Ce document, « conforme aux intérêts israéliens », a visiblement directement inspiré la circulaire française publiée en octobre 2020. Un peu plus loin, le ministère israélien précise : « La nouvelle circulaire reprend un certain nombre de points exprimés dans le document informel qui leur avait été soumis dans le cadre du dialogue », et permettra, malgré la décision de la CEDH, que les appels au boycott de produits israéliens en France soient toujours considérés comme des incitations à la discrimination, et poursuivis comme tels. 

À en croire ce rapport, le ministère de la justice français a donc donné aux parquets des instructions au minimum inspirées, sinon directement tirées, d’un document fourni par le gouvernement israélien. Une forme d’ingérence inquiétante dans les affaires intérieures de la France. Contactés par Mediapart et l’EIC, aucun des ministères de la justice, israélien ou français, n’a souhaité s’exprimer, pas plus qu’Éric Dupond-Moretti.

Reste à savoir quelles conséquences la circulaire d’octobre 2020 a eues dans les tribunaux français. Dans le cas de l’affaire Baldassi, elle semble n’avoir eu aucun effet. Lors du procès en révision des onze militant·es, l’avocat général s’est prononcé pour la relaxe, qui a été définitivement actée le 4 novembre par la Cour de cassation. Mais d’autres militant·es du mouvement BDS ont bien été inquiété·es par la justice française. 

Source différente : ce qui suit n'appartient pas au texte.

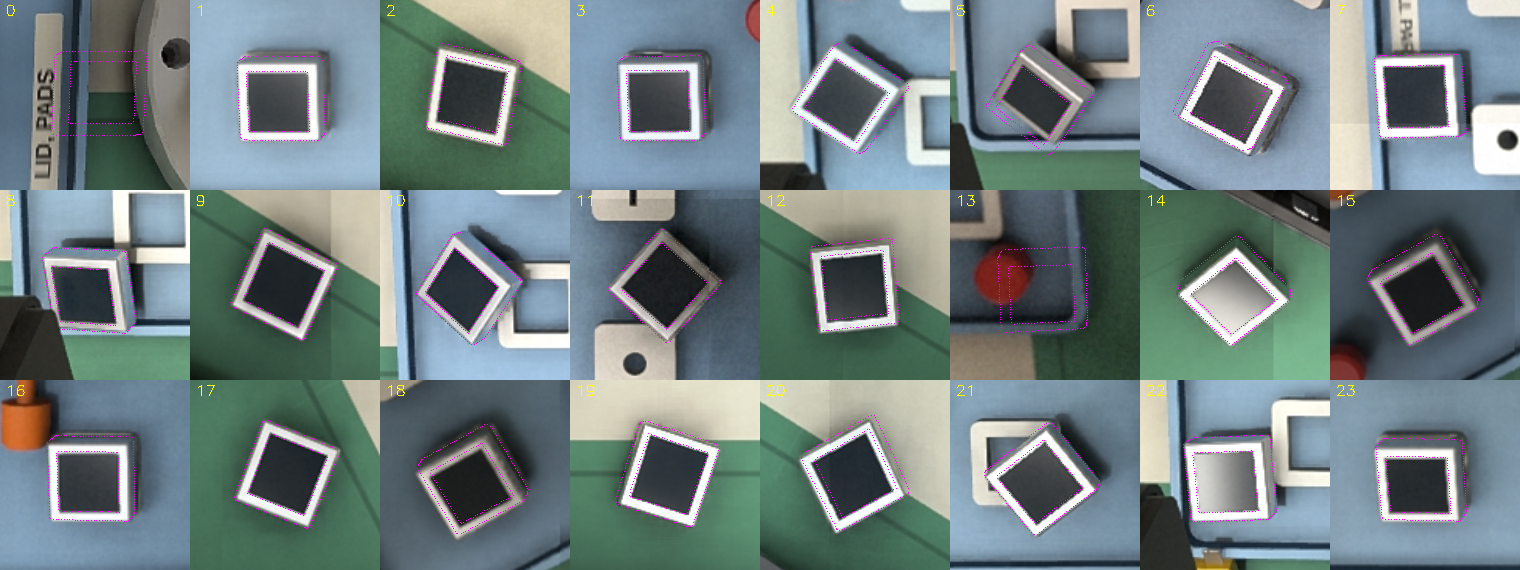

Le 19 septembre 2021, deux membres de l’association France Palestine Solidarité (AFPS) se rendent au marché bio d’Obernai (Bas-Rhin), pour y vendre des produits d’artisanat palestinien. Sur leur stand, elle et il déploient une banderole et proposent des tracts appelant au boycott d’Israël, qualifié d’« État d’apartheid ». Alertés, les gendarmes et le maire se rendent sur place, les deux militant·es sont prié·es de s’en aller.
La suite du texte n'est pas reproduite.